The euro has certainly fallen, but this isn’t reflected in inflation. Will Draghi call for patience, expressing optimism but risking a rise in the value of the euro? Or will he keep pushing the “ready to do more” mantra and hit the euro when it’s down, sending EUR/USD to the comfort zone closer to 1.20?

Here is a preview of the Draghi show, listing 5 topics to watch out for.

Background

Monetary policy divergence is certainly reflected in the markets.

Basically, the ECB is set to keep low rates for at least two more years, and expand its balance sheet, while the Fed is about to end its balance sheet expansion (QE3) and raise the rates in 2015.

After the ECB surprised with further measures in September (after the big steps in June), the euro continued falling. The US dollar also reacted to upcoming tightening, despite seeing some unconvincing figures, namely August’s weak NFP. EUR/USD is consistently falling, making only “dead cat” bounces on the way.

Euro-zone woes

The euro-zone experienced flat growth in Q2, with Germany contracting by 0.2%. German PMIs did not foresee this fall, and the most recent manufacturing PMI from the zone’s locomotive is now in contraction. In addition, business confidence is falling and unemployment is rising.

France isn’t in a better state: the second largest economy suffered a political crisis, refuses to reform and hasn’t seen growth in a long time.

The old continent is still experiencing low inflation. CPI is at 0.3% and core CPI at 0.7%, both are at the cycle lows. While both have already been at these levels, it hasn’t happened together until now. German inflation is at 0.8% and Spain continues suffering from outright deflation.

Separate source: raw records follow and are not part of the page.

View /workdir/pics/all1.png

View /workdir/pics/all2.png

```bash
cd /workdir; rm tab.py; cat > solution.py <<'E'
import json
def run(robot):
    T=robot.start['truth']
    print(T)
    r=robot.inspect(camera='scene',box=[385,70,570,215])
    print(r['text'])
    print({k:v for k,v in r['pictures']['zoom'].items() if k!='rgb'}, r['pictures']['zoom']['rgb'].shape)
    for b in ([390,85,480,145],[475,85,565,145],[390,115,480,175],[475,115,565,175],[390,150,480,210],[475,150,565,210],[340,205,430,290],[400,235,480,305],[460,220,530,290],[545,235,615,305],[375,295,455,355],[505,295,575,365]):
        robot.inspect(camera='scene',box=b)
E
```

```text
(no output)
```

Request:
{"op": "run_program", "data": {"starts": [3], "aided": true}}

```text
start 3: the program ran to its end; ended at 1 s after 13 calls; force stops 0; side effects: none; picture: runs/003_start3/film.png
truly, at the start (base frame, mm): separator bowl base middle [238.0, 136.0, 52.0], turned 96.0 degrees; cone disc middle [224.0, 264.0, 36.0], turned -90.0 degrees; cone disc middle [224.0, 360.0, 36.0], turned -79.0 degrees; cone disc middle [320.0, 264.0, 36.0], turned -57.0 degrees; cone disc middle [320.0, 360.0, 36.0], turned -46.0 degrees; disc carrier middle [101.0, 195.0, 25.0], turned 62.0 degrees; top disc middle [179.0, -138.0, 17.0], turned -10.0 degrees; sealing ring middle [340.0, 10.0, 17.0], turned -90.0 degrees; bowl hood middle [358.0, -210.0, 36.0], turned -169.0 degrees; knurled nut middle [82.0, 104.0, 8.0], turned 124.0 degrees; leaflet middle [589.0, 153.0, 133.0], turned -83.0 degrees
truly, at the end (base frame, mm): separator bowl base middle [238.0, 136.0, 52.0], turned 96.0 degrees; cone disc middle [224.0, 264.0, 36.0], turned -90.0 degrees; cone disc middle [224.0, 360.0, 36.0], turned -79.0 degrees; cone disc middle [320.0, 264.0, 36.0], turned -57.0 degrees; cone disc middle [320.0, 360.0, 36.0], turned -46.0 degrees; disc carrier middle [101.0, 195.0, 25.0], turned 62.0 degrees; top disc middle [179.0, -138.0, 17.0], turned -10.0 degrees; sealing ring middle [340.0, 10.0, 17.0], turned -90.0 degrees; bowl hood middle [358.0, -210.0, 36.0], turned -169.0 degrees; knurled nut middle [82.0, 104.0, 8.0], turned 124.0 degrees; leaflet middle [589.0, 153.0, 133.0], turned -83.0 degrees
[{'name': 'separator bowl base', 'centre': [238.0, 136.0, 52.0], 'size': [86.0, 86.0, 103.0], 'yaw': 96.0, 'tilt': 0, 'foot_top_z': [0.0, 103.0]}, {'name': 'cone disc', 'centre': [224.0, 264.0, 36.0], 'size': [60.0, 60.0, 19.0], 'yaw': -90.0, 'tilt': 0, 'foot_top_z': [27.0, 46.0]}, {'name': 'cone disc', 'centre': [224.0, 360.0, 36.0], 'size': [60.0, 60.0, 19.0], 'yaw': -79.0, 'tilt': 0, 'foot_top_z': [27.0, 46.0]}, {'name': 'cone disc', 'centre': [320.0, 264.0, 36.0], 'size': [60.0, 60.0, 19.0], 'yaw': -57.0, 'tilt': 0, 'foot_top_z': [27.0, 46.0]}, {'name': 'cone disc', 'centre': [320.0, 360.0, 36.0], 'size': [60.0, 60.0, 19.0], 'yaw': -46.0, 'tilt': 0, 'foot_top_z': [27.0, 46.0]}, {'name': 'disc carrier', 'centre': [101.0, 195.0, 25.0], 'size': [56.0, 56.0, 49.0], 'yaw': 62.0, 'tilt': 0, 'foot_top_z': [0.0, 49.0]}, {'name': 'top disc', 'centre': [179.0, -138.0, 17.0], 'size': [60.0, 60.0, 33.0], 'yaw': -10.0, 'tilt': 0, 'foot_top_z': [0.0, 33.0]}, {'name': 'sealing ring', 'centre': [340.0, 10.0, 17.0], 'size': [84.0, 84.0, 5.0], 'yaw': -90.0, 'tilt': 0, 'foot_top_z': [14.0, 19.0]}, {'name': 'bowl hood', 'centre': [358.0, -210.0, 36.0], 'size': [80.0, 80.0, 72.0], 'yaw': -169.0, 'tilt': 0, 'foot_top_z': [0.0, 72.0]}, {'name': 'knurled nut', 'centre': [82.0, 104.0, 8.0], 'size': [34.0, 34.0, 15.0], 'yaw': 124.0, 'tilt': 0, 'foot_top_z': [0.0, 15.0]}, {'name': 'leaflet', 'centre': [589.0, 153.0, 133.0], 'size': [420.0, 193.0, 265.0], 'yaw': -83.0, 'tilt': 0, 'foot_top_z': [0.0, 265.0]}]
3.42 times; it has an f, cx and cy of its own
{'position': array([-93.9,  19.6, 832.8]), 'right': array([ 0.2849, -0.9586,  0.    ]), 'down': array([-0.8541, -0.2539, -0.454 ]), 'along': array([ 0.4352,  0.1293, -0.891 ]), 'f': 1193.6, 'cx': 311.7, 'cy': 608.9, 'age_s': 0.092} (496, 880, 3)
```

Inflation comes via lower energy prices, glut resulting from sanctions on Russia and counter sanctions and the higher lending from banks is only marginal so far – it does not contribute to stronger inflation.

The first move to enlarge the balance sheet came from the first installment of the ECB’s targeted loans, known as TLTROs. The reception was poor: nobody wanted Draghi’s money, or to be precise: only €82.6 billion were taken up, below all estimates. This raises expectations for more steps and triggers even more worries about the economies of the euro zone.

ECB toolbox

What is the ECB going to do now? Well, probably nothing. It did so much in September and declared that interest rates as having reached their lower bound, that no action is expected now.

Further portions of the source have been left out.